16.04.22
19:14

Naufrage d'un pétrolier devant les côtes tunisiennes, pas de pollution majeure

Un pétrolier, transportant 750 tonnes de gazole, parti d'Egypte pour rejoindre Malte, a fait naufrage samedi dans le golfe de Gabès, sur la côte sud-est de la Tunisie, mais les autorités estiment pouvoir éviter une pollution majeure.

Dans des déclarations à l'AFP, la ministre tunisienne de l'Environnement Leila Chikhaoui, qui s'est rendue à Gabès, s'est montrée optimiste sur une situation décrite par ses services comme étant "sous contrôle".

"Nous pensons que la coque est encore étanche et qu'il n'y a pas eu de fuite pour le moment", a-t-elle dit lors d'un entretien téléphonique avec l'AFP.

En outre, "le gazole a tendance à s'évaporer assez rapidement", dans l'éventualité où des nappes remonteraient à la surface, selon la ministre.

"Nous pensons que les moyens actuels permettront de circonscrire l'accident", a ajouté Mme Chikhaoui, disant qu'au besoin la Tunisie pourrait "faire appel à l'aide internationale".

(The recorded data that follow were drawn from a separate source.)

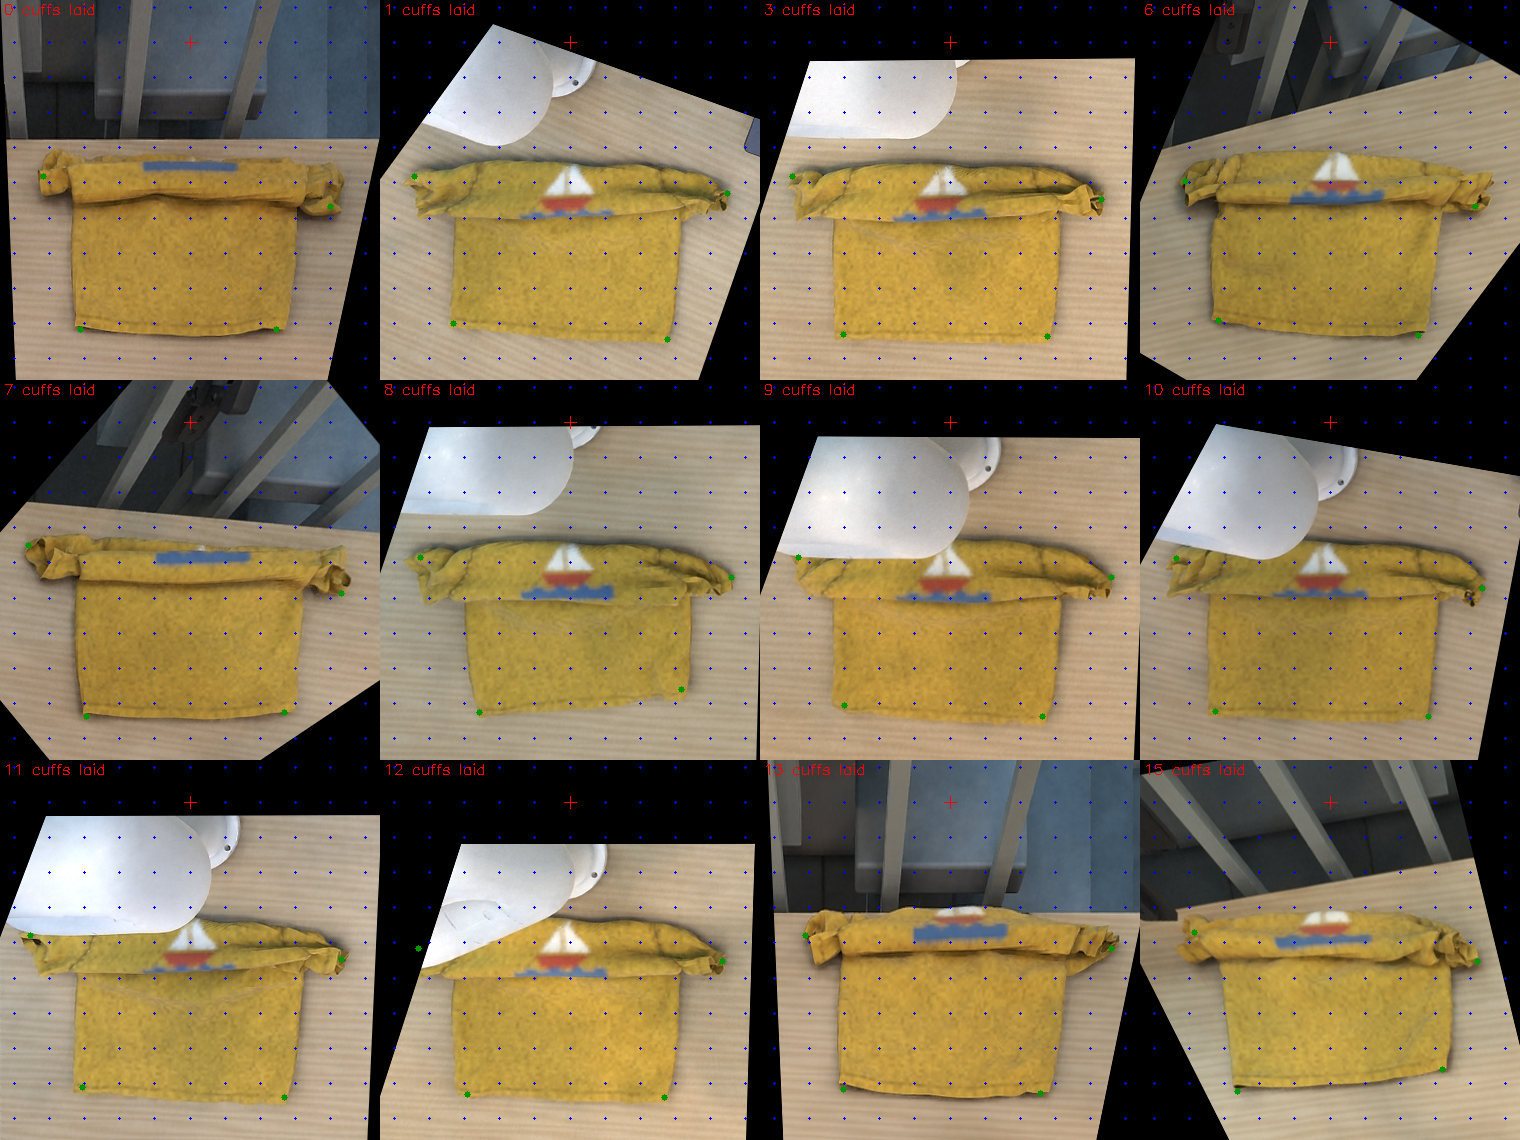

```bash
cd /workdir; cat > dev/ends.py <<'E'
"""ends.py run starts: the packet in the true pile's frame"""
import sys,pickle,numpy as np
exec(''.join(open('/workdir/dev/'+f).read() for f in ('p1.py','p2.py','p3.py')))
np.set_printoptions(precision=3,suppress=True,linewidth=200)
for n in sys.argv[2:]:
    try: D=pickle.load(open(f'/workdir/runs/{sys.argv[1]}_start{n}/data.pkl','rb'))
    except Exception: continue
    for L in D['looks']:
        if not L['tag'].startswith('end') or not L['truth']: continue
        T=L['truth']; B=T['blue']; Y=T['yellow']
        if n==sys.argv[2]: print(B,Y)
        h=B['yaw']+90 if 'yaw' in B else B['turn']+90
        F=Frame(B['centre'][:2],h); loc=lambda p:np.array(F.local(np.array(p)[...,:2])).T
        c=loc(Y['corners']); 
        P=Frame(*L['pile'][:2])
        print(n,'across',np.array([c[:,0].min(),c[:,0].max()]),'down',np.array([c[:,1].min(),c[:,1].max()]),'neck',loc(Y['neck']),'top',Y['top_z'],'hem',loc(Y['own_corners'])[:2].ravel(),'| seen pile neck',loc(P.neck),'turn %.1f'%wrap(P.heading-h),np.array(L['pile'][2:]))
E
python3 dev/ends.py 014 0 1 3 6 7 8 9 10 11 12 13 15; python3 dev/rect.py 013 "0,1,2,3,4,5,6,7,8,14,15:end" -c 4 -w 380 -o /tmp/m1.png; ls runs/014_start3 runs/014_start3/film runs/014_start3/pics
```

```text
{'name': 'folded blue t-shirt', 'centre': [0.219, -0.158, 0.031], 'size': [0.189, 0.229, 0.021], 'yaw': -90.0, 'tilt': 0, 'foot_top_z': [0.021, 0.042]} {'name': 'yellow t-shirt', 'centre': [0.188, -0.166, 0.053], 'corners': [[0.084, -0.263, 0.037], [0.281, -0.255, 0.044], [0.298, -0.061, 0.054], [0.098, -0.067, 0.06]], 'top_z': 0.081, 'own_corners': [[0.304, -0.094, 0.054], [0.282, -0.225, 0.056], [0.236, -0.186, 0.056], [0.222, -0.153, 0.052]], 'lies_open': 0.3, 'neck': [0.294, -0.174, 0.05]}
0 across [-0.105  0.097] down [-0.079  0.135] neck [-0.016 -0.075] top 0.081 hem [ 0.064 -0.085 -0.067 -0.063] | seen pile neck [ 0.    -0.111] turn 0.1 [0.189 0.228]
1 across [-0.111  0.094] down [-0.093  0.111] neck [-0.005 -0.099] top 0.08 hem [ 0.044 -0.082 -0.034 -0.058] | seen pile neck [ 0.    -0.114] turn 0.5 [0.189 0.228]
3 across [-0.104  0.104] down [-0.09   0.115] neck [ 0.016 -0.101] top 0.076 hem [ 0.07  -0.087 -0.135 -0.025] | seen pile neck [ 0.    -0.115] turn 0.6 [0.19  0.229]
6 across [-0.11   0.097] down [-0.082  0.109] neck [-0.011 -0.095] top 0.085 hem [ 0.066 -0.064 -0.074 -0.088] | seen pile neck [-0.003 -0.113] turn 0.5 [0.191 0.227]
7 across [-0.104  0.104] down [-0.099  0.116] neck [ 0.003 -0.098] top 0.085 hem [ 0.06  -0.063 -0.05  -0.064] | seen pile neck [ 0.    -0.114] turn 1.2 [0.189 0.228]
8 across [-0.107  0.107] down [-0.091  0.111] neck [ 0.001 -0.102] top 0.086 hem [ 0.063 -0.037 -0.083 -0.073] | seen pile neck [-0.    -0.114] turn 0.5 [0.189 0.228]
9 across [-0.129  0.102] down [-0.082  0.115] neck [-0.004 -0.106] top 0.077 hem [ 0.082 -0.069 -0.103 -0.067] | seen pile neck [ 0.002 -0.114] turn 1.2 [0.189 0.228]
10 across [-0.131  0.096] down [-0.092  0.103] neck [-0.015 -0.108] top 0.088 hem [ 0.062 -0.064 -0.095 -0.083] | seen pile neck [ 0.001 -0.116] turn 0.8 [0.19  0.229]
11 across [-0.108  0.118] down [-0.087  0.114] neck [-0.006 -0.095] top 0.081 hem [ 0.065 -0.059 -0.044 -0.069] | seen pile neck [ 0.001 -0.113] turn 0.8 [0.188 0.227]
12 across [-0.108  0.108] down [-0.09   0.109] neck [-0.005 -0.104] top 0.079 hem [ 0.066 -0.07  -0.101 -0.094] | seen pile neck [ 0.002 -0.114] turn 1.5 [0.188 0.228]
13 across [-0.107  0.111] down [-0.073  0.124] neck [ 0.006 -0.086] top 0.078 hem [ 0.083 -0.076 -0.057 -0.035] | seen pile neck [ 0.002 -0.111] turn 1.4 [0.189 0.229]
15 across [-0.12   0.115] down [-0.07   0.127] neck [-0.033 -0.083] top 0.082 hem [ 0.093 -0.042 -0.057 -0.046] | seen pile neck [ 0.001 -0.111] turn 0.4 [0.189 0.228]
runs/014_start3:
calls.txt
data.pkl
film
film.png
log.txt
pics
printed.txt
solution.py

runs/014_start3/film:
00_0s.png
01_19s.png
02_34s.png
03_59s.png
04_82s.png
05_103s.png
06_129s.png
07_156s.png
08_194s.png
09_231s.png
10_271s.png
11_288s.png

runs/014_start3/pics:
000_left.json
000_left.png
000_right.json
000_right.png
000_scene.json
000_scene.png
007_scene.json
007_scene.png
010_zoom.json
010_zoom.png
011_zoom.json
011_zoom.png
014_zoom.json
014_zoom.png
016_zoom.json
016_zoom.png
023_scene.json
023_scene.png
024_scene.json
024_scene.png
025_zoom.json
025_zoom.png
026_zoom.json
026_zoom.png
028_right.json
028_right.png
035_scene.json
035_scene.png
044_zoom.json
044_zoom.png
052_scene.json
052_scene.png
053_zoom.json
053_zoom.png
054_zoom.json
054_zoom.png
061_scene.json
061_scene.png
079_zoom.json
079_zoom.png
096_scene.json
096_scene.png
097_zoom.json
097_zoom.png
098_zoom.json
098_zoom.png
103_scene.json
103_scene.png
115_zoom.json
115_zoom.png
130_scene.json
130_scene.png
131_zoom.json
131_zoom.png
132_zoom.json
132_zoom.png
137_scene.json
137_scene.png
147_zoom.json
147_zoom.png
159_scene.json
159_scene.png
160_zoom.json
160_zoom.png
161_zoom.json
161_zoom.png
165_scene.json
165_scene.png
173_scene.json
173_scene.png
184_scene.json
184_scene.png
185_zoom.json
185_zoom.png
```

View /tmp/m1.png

Samedi matin, Mohamed Karray, porte-parole du tribunal de Gabès, qui a ouvert une enquête sur le naufrage, avait annoncé à l'AFP qu'un pétrolier transportant 750 tonnes de gazole avait "coulé dans les eaux territoriales tunisiennes". 

Selon M. Karray, qui est magistrat, les premières constatations montraient "des fuites minimes" sur le navire, "donc il ne devrait pas y avoir de catastrophe dans le golfe de Gabès", région qui compte près de 400.000 habitants.

Le pétrolier Xelo (immatriculé OMI 7618272) de 58 mètres de long sur 9 mètres de large, selon le site Vesseltracker, et battant pavillon de la Guinée Equatoriale, se dirigeait vers l'île de Malte en provenance du port de Damiette en Egypte, selon le ministère de l'Environnement.

Pour se mettre à l'abri, face à de mauvaises conditions météorologiques, le navire avait demandé à entrer dans les eaux territoriales tunisiennes vendredi soir.

Alors qu'il se trouvait à environ 7 km des côtes du golfe de Gabès, le pétrolier a commencé à prendre l'eau, selon le ministère. L'eau s'est infiltrée dans la salle des machines, montant jusqu'à près de deux mètres de hauteur.

Les autorités tunisiennes ont alors évacué l'équipage de sept personnes se trouvant à bord du navire en détresse, qui a coulé au petit matin.

Selon Mme Chikhaoui, les autorités attendent que "la météo soit meilleure au niveau du vent et de la houle pour que des plongeurs aillent vérifier avec davantage de certitude l'état de la coque". Ensuite, elles décideront "s'il faut pomper ou ramener le navire plus près de la côte pour sécuriser la cargaison". Aucune opération ne sera menée samedi à cause de la "météo défavorable", a dit la ministre.

Par précaution, des barrières anti-pollution sont mises en place autour du périmètre du naufrage, surveillé par les militaires et inaccessible à la presse.

 

 

Eviter une catastrophe 

 

Les autorités ont actionné "le plan national d'urgence de prévention des pollutions marines avec l'objectif de maîtriser la situation et d'éviter la propagation de polluants", selon le ministère.

Les ministères de la Défense, de l'Intérieur, des Transports ainsi que les douanes ont été mobilisés pour éviter "une catastrophe environnementale marine dans la région", selon la même source.

Les membres d'équipage -- un capitaine géorgien, quatre Turcs et deux Azerbaidjanais -- ont été brièvement "hospitalisés pour des contrôles et sont hébergés dans un hôtel", selon le porte-parole du tribunal qui a indiqué qu'ils étaient interrogés sur les circonstances du naufrage.

La région de Gabès est une importante zone de pêche mais qui a souffert ces dernières années, selon plusieurs ONG, d'épisodes de pollution. Ceux-ci sont dus aux industries de transformation de phosphate qui y sont installées et à la présence d'un oléoduc y acheminant le pétrole du sud tunisien.

Le dernier accident maritime concernant la Tunisie date d'octobre 2018, quand un navire roulier tunisien L'Ulysse était entré en collision avec un porte-conteneur chypriote CLS Virginia à 28 km au large du Cap Corse, en France.

A l'époque, une nappe de 600 tonnes de fioul de propulsion s'était échappée du porte-conteneur chypriote, qui avait nécessité l'intervention de navires français, italiens et de l'agence européenne de la mer pour limiter la pollution marine.